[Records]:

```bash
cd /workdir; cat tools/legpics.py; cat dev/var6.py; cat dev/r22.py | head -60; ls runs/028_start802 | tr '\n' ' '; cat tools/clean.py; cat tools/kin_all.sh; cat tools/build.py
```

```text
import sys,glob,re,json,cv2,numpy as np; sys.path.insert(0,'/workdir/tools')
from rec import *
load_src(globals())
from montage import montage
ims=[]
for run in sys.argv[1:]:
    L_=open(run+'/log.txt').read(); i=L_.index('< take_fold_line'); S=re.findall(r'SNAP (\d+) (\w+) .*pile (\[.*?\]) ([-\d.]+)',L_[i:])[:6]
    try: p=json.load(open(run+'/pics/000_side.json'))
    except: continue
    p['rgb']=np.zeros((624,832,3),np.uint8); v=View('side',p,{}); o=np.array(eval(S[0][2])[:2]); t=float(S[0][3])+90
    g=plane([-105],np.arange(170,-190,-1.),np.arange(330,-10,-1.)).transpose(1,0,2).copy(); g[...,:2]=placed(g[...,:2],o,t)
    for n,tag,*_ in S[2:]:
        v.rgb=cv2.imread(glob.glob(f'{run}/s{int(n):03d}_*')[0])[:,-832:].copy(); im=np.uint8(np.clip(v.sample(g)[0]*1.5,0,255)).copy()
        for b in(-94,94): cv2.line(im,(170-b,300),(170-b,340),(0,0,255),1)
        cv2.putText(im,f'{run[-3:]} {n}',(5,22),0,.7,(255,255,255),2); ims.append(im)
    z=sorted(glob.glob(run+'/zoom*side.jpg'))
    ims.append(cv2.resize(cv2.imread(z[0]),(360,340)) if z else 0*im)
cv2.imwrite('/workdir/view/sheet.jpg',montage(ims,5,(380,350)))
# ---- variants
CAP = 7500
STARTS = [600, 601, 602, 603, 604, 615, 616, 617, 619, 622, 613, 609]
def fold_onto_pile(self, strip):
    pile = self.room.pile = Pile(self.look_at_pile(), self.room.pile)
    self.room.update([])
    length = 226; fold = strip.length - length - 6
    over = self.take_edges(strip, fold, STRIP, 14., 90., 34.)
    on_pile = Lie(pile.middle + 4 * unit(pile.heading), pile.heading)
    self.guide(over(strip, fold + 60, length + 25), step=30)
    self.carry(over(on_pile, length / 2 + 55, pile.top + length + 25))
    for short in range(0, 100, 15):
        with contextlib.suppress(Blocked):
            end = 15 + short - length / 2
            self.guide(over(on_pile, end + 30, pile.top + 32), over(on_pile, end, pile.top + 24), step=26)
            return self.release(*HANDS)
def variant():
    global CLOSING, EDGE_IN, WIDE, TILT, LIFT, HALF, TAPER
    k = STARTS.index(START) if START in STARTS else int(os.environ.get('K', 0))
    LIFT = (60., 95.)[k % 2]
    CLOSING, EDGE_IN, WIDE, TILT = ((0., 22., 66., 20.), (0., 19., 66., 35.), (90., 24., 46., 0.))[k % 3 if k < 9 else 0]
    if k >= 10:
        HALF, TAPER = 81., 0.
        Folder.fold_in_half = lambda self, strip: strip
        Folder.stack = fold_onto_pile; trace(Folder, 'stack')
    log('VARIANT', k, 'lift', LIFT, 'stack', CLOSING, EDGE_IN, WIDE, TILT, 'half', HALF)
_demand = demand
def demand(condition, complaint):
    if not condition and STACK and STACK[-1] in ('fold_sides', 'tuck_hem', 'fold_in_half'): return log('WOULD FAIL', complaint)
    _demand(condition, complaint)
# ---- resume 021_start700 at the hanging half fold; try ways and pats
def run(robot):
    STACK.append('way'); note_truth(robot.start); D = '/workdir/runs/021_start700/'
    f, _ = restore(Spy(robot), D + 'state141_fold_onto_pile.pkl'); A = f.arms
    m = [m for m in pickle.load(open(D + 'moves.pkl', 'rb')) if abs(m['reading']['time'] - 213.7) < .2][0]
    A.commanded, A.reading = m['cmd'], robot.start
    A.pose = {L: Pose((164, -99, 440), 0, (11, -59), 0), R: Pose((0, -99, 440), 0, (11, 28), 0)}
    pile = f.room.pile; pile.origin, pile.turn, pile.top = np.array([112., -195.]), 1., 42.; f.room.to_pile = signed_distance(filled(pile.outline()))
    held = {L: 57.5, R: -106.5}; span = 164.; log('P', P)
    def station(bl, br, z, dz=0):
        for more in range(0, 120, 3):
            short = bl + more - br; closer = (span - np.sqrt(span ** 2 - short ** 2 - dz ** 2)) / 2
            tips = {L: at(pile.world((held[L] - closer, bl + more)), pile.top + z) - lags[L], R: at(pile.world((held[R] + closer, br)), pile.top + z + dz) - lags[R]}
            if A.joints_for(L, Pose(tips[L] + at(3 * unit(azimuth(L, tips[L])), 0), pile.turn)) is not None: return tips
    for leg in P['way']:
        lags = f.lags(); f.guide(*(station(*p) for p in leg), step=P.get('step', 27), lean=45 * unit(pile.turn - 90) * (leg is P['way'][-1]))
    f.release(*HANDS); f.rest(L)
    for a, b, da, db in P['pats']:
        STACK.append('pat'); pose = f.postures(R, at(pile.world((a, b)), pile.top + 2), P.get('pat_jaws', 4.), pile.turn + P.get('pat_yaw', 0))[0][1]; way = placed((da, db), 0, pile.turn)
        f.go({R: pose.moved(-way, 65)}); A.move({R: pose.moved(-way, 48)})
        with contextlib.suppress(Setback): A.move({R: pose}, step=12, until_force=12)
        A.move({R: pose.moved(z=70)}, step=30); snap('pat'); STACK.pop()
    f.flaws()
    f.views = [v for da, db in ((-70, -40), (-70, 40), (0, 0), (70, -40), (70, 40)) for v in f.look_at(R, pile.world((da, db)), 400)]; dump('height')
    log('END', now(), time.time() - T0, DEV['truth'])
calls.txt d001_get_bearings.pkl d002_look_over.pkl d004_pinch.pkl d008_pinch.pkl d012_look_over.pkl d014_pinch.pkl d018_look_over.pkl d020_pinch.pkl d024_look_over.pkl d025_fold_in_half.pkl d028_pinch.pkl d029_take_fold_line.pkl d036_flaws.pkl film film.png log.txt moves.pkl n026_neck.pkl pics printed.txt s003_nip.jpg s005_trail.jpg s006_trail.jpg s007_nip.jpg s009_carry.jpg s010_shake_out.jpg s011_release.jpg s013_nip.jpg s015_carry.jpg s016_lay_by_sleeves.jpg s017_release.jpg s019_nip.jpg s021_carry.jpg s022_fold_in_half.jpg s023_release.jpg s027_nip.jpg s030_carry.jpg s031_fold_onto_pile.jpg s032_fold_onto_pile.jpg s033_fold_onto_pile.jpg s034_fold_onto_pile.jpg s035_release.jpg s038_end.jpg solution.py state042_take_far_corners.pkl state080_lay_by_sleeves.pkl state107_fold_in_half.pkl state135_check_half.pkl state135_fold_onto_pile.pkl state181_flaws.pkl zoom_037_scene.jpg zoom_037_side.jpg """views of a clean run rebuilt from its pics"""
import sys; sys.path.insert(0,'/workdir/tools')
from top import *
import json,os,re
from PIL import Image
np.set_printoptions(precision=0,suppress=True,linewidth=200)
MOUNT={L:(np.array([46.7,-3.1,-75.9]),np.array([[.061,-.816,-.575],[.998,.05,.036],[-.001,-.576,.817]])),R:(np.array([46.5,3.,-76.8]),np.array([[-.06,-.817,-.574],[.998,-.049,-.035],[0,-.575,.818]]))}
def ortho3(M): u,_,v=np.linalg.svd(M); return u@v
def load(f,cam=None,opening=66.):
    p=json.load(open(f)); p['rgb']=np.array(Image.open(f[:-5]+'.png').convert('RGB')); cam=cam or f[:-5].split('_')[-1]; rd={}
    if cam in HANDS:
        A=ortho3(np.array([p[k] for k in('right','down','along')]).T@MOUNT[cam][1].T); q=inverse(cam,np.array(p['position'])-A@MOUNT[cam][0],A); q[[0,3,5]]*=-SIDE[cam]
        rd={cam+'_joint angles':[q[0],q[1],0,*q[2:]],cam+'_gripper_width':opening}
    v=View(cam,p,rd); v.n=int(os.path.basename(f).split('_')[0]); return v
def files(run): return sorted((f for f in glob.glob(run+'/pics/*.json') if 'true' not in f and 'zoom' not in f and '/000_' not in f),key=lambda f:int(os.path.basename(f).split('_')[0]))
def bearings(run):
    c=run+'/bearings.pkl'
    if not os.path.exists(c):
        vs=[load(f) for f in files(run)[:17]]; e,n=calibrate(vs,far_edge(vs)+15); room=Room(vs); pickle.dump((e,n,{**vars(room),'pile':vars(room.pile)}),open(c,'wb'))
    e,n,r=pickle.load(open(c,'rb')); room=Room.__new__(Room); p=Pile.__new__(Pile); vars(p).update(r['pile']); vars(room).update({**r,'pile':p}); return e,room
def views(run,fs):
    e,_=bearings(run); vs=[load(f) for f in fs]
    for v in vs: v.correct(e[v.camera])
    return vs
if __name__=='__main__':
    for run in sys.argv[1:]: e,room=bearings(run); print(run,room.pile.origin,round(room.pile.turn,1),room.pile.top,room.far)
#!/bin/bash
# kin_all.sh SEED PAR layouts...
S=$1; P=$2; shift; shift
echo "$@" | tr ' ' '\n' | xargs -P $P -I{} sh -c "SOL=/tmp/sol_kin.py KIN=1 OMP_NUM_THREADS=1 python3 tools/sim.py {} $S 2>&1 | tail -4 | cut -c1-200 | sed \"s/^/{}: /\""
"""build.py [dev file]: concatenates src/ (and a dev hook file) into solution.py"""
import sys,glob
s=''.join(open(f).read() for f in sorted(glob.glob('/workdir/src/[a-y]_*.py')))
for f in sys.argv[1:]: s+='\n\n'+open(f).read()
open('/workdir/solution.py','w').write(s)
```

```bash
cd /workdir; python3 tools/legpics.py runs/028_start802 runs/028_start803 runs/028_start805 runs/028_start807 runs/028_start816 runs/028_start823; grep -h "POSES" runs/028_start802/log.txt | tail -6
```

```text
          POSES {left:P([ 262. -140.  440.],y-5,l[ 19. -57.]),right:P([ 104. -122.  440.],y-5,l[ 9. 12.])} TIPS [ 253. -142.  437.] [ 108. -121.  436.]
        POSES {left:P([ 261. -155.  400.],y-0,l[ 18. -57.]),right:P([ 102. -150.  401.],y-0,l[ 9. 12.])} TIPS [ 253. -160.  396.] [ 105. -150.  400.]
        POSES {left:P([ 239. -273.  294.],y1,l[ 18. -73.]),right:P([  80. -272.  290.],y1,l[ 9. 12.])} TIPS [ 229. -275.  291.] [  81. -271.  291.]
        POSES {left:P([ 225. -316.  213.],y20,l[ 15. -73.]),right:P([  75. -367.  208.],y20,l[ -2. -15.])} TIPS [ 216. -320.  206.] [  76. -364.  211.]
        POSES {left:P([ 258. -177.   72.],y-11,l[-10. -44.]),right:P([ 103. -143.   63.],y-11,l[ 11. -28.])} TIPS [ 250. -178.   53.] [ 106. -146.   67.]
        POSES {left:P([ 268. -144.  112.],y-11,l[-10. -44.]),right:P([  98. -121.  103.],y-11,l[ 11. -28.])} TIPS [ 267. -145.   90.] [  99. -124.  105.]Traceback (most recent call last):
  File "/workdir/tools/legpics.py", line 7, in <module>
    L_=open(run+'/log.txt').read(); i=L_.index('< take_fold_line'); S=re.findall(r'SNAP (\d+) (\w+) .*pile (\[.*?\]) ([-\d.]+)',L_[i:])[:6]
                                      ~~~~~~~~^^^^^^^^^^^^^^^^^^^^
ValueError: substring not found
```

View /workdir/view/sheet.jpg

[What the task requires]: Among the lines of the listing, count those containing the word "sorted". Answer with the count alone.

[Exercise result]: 3